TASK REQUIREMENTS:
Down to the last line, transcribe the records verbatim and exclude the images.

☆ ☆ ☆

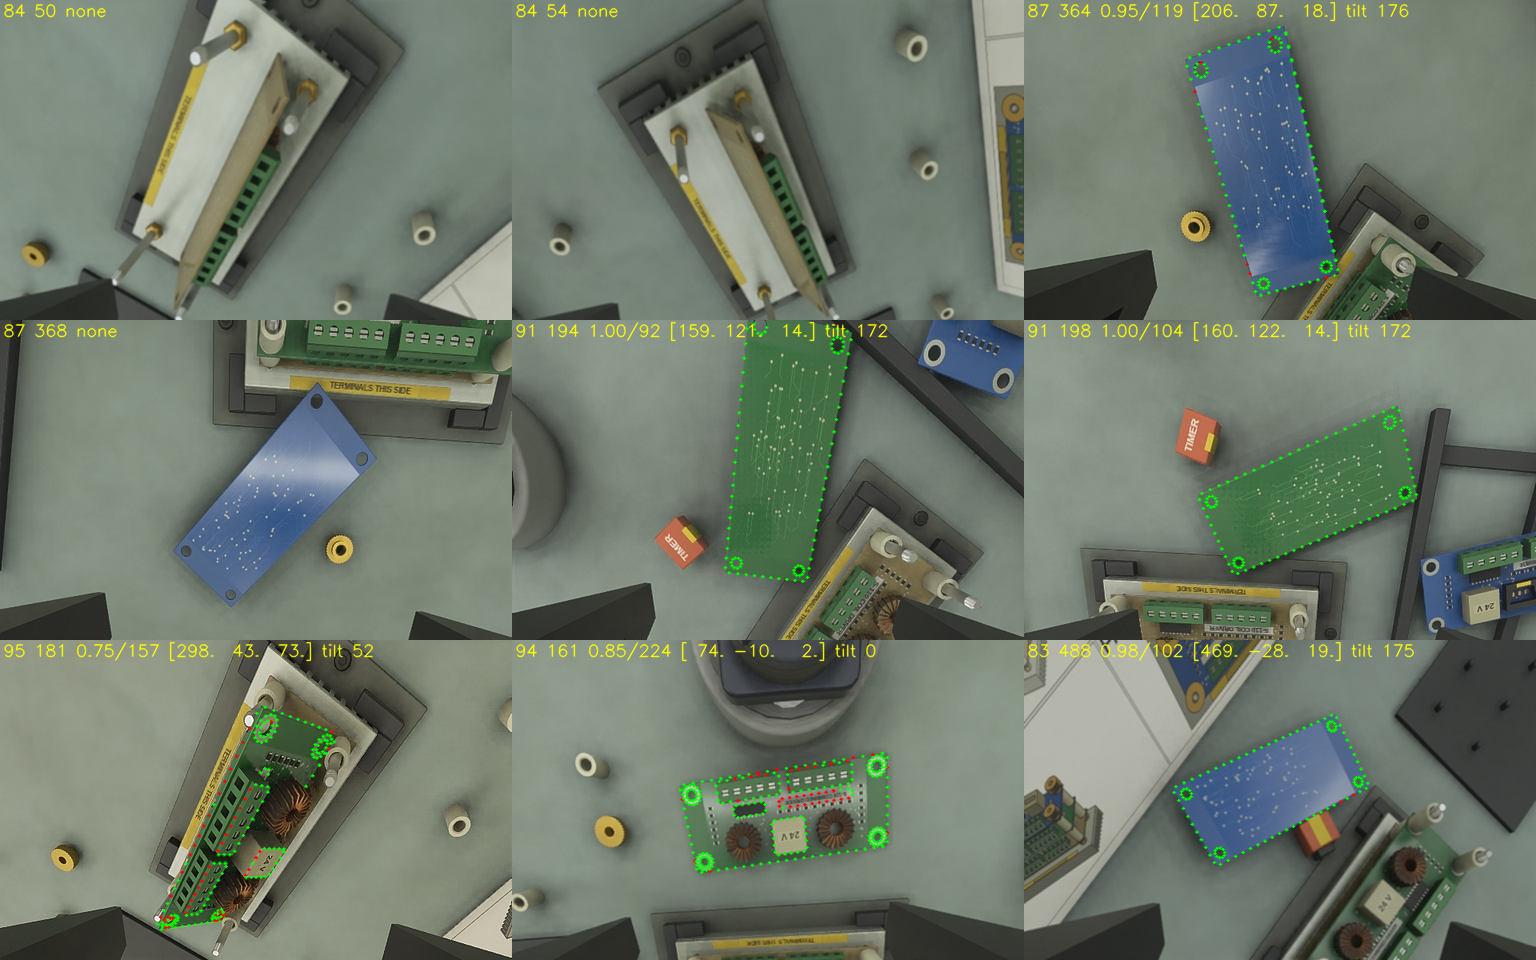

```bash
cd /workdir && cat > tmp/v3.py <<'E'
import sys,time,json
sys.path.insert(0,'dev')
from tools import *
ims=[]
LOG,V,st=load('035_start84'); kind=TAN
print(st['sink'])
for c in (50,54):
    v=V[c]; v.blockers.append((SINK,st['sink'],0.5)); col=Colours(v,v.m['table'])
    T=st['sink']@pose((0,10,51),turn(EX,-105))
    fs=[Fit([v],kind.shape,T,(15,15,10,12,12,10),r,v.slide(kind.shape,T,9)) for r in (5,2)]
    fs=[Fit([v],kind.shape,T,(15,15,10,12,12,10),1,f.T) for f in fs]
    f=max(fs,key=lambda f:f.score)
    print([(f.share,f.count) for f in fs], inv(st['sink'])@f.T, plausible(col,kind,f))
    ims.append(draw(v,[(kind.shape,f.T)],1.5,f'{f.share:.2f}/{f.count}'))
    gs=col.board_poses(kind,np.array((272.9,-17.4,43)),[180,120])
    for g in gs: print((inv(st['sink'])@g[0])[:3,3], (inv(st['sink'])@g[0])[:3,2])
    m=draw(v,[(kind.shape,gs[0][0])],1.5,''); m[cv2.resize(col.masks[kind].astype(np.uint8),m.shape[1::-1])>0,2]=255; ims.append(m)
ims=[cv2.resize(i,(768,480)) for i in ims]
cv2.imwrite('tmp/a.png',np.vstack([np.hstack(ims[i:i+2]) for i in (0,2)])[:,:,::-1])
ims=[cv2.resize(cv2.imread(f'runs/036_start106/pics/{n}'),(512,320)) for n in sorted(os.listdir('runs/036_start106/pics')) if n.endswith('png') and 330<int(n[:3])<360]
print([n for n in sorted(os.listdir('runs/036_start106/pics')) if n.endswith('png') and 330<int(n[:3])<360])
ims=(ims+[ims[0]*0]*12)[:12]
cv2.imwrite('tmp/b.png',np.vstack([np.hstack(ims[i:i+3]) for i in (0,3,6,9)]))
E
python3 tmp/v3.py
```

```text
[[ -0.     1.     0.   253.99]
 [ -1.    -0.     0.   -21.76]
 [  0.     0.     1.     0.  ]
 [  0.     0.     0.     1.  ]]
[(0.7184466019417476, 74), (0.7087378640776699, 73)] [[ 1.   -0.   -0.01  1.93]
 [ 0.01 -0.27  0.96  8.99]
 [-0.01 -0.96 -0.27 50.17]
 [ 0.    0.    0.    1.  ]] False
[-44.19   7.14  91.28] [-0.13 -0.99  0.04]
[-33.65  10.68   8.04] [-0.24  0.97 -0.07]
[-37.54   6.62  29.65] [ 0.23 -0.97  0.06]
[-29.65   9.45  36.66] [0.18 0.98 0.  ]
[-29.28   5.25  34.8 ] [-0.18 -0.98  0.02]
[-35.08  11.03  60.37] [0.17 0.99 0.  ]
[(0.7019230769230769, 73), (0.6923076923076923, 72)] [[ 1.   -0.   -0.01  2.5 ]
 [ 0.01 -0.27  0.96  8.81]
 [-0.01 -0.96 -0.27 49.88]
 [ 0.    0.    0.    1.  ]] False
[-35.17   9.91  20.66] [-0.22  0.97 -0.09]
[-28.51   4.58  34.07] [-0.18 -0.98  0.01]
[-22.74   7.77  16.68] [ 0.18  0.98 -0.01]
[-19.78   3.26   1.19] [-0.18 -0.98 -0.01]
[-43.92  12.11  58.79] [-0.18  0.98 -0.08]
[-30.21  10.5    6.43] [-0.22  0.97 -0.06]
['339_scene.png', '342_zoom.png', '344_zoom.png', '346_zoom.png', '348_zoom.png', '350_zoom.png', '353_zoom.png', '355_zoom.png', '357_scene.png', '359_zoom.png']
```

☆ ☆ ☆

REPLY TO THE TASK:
```bash
cd /workdir && cat > tmp/v3.py <<'E'
import sys,time,json
sys.path.insert(0,'dev')
from tools import *
ims=[]
LOG,V,st=load('035_start84'); kind=TAN
print(st['sink'])
for c in (50,54):
    v=V[c]; v.blockers.append((SINK,st['sink'],0.5)); col=Colours(v,v.m['table'])
    T=st['sink']@pose((0,10,51),turn(EX,-105))
    fs=[Fit([v],kind.shape,T,(15,15,10,12,12,10),r,v.slide(kind.shape,T,9)) for r in (5,2)]
    fs=[Fit([v],kind.shape,T,(15,15,10,12,12,10),1,f.T) for f in fs]
    f=max(fs,key=lambda f:f.score)
    print([(f.share,f.count) for f in fs], inv(st['sink'])@f.T, plausible(col,kind,f))
    ims.append(draw(v,[(kind.shape,f.T)],1.5,f'{f.share:.2f}/{f.count}'))
    gs=col.board_poses(kind,np.array((272.9,-17.4,43)),[180,120])
    for g in gs: print((inv(st['sink'])@g[0])[:3,3], (inv(st['sink'])@g[0])[:3,2])
    m=draw(v,[(kind.shape,gs[0][0])],1.5,''); m[cv2.resize(col.masks[kind].astype(np.uint8),m.shape[1::-1])>0,2]=255; ims.append(m)
ims=[cv2.resize(i,(768,480)) for i in ims]
cv2.imwrite('tmp/a.png',np.vstack([np.hstack(ims[i:i+2]) for i in (0,2)])[:,:,::-1])
ims=[cv2.resize(cv2.imread(f'runs/036_start106/pics/{n}'),(512,320)) for n in sorted(os.listdir('runs/036_start106/pics')) if n.endswith('png') and 330<int(n[:3])<360]
print([n for n in sorted(os.listdir('runs/036_start106/pics')) if n.endswith('png') and 330<int(n[:3])<360])
ims=(ims+[ims[0]*0]*12)[:12]
cv2.imwrite('tmp/b.png',np.vstack([np.hstack(ims[i:i+3]) for i in (0,3,6,9)]))
E
python3 tmp/v3.py
```

```text
[[ -0.     1.     0.   253.99]
 [ -1.    -0.     0.   -21.76]
 [  0.     0.     1.     0.  ]
 [  0.     0.     0.     1.  ]]
[(0.7184466019417476, 74), (0.7087378640776699, 73)] [[ 1.   -0.   -0.01  1.93]
 [ 0.01 -0.27  0.96  8.99]
 [-0.01 -0.96 -0.27 50.17]
 [ 0.    0.    0.    1.  ]] False
[-44.19   7.14  91.28] [-0.13 -0.99  0.04]
[-33.65  10.68   8.04] [-0.24  0.97 -0.07]
[-37.54   6.62  29.65] [ 0.23 -0.97  0.06]
[-29.65   9.45  36.66] [0.18 0.98 0.  ]
[-29.28   5.25  34.8 ] [-0.18 -0.98  0.02]
[-35.08  11.03  60.37] [0.17 0.99 0.  ]
[(0.7019230769230769, 73), (0.6923076923076923, 72)] [[ 1.   -0.   -0.01  2.5 ]
 [ 0.01 -0.27  0.96  8.81]
 [-0.01 -0.96 -0.27 49.88]
 [ 0.    0.    0.    1.  ]] False
[-35.17   9.91  20.66] [-0.22  0.97 -0.09]
[-28.51   4.58  34.07] [-0.18 -0.98  0.01]
[-22.74   7.77  16.68] [ 0.18  0.98 -0.01]
[-19.78   3.26   1.19] [-0.18 -0.98 -0.01]
[-43.92  12.11  58.79] [-0.18  0.98 -0.08]
[-30.21  10.5    6.43] [-0.22  0.97 -0.06]
['339_scene.png', '342_zoom.png', '344_zoom.png', '346_zoom.png', '348_zoom.png', '350_zoom.png', '353_zoom.png', '355_zoom.png', '357_scene.png', '359_zoom.png']
```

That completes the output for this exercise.